There is a belief among many Christian nationalists in the so-called Seven Mountains Mandate—7M, for short. The eponymous septet refers to the seven arenas that control society: family, religion, education, business, government, entertainment, and media. If Christian nationalists can infiltrate, take over, and dominate those seven “mountains,” the thinking goes, they will be able to transform the country into a patriarchal, homophobic, Christofascist monarchy—Saudi Arabia with crosses. You know, just like Jesus would have wanted. Not only that, but vanquishing the normies on the summits of those seven mountains will usher in the long-awaited End Times. And what could be more fun than that?
The “seven mountains” idea comes from the main primary source for New Testament conspiracy theory, the Book of Revelation—specifically, Revelation 17:9: “And here is the mind which hath wisdom. The seven heads are seven mountains…”
What Revelations doesn’t say, but which should be obvious, is that the seven mountains are made of bullshit. Indeed, most Christians thought it was bullshit when the concept was first advanced by a trio of evangelists in 1975, not least because the next five words of Revelation 17:9 are “on which the woman sitteth,” which kind of blows up the whole “let’s establish an extremely misogynistic patriarchy” thing.
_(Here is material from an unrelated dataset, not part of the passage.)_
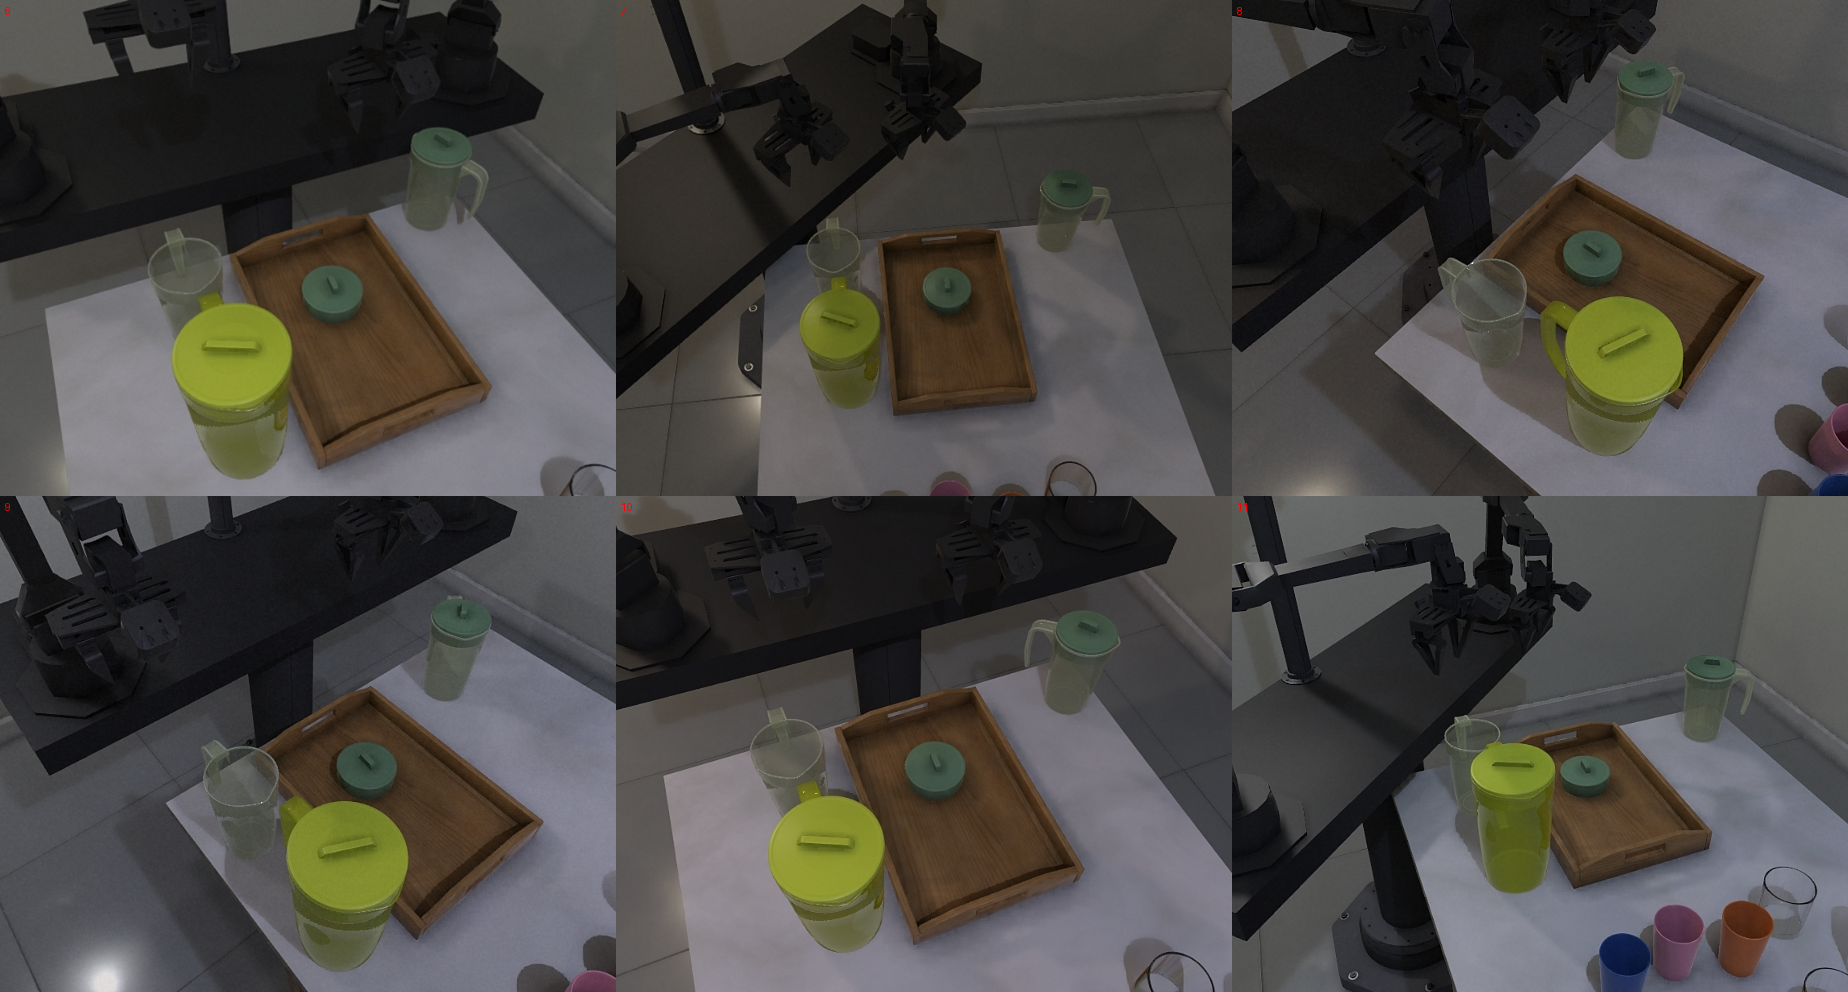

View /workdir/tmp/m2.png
It was only in 2008, when C. Peter Wagner, an influential missionary and proponent of spiritual warfare, published Dominion: How Kingdom Action Can Change the World, that 7M entered the mainstream. In that book, “he said that when you take control of those seven spheres, it’s taking dominion back from Satan,” explains Katherine Stewart, author of The Power Worshippers: Inside the Dangerous Rise of Religious Nationalism and my guest on today’ PREVAIL podcast. “The idea [is] that anything that is not dominated by conservative Christians of a certain variety is, like, literally dominated by Satan. So there’s just no idea of religious neutrality, no idea of pluralism—it’s us or pure evil.”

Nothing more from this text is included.